Five Steps to Losing Belly Fat Easily

Belly fat not only tampers with your choice of outfits but also exposes you to serious health implications. Visceral or belly fat produces hormones that hinder your body from producing insulin. When that happens, you risk being obese and even worse, contacting terminal diseases such as hypertension and type 2 diabetes. The following tips could help you achieve a flat belly forever.

Don’t skimp on physical exercise

Visceral fat responds well to aerobic exercise. You can shed more calories by riding a bike, running, brisk walking, or swimming. The point is to engage in a physical exercise that increases your heart rate. With aerobic exercises, you could achieve even better results than if you engage in resistance training. A study from Duke University shows that physical exercise equivalent to 12 miles of jogging every week could help eradicate belly fat.

Focus on protein like never before

Eating lean protein leads to a slimmer body and loss of belly fat.
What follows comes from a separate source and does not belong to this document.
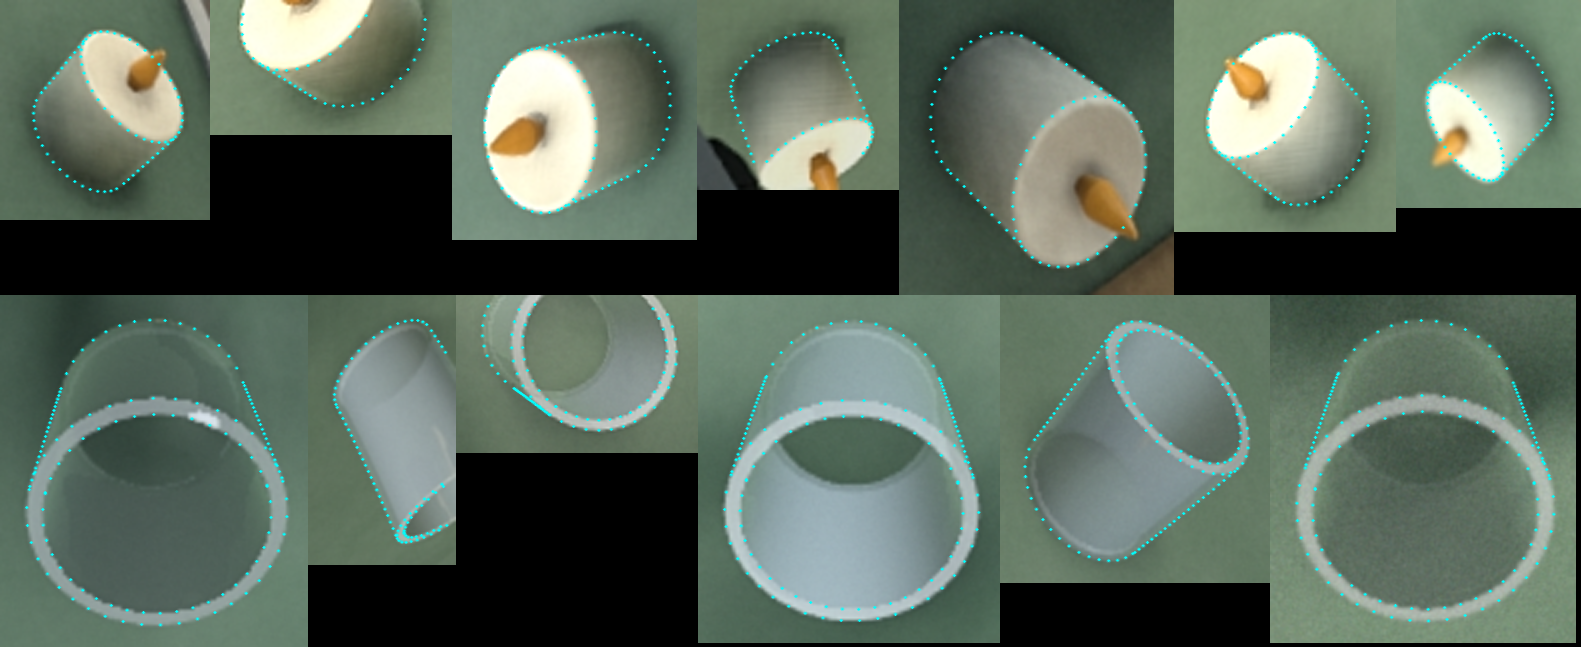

Experts advise that as you age, the body produces more insulin because the muscles and fat cells don’t respond to it properly. Insulin supports fat deposit on the waist and in the belly.

By taking a diet rich in protein, you could protect yourself against the effects of more insulin. Besides, you should include a lot of fiber in your diet. According to a research done in 2011, consuming about 10 grams of fiber a day for five years could reduce visceral fat by 3.7%. Good sources of fiber include fresh apples, pinto beans, and green peas.

You could increase your protein intake by adding organic whey protein to your meals and snacks. Alternatively, you can try natural supplements like forskolin for weight loss. Forskolin is a popular natural supplement recommended by specialists to fight weight loss.

Pick the polyunsaturates

Saturated fat foods contain more visceral fat than polyunsaturated compounds. An example of saturated fat is palm oil while that of unsaturated fat is sunflower oil. Polyunsaturated fat is available mainly in nuts, seeds, and fish. Consuming such foods could help you lose visceral fat with ease. You could visit a professional dietician for appropriate advice on the right foods without saturated fat.

Consider natural supplements

According to a Japanese study, consuming one or two tablespoons of vinegar daily for 8 weeks could help you shed a significant amount of body fat. For example, vinegar contains acetic acid that produces fat-burning proteins. In addition, you could use other recommended natural supplements such as Garcinia Cambogia or apple cider vinegar.

Try yoga

Yoga reduces the level of visceral fat, especially in postmenopausal women. If you are not into the game, you could try other relaxation exercises such as deep breathing. The point is to lower the levels of cortisol, a stress hormone associated with belly fat.

Visceral fat can become more pronounced when you hit 40 and above. Many people thought it is unavoidable, but well, with the tips mentioned in this piece could help you turn that ship around. In addition, you should sleep routinely for 8 hours a day to improve your chances of shedding visceral fat.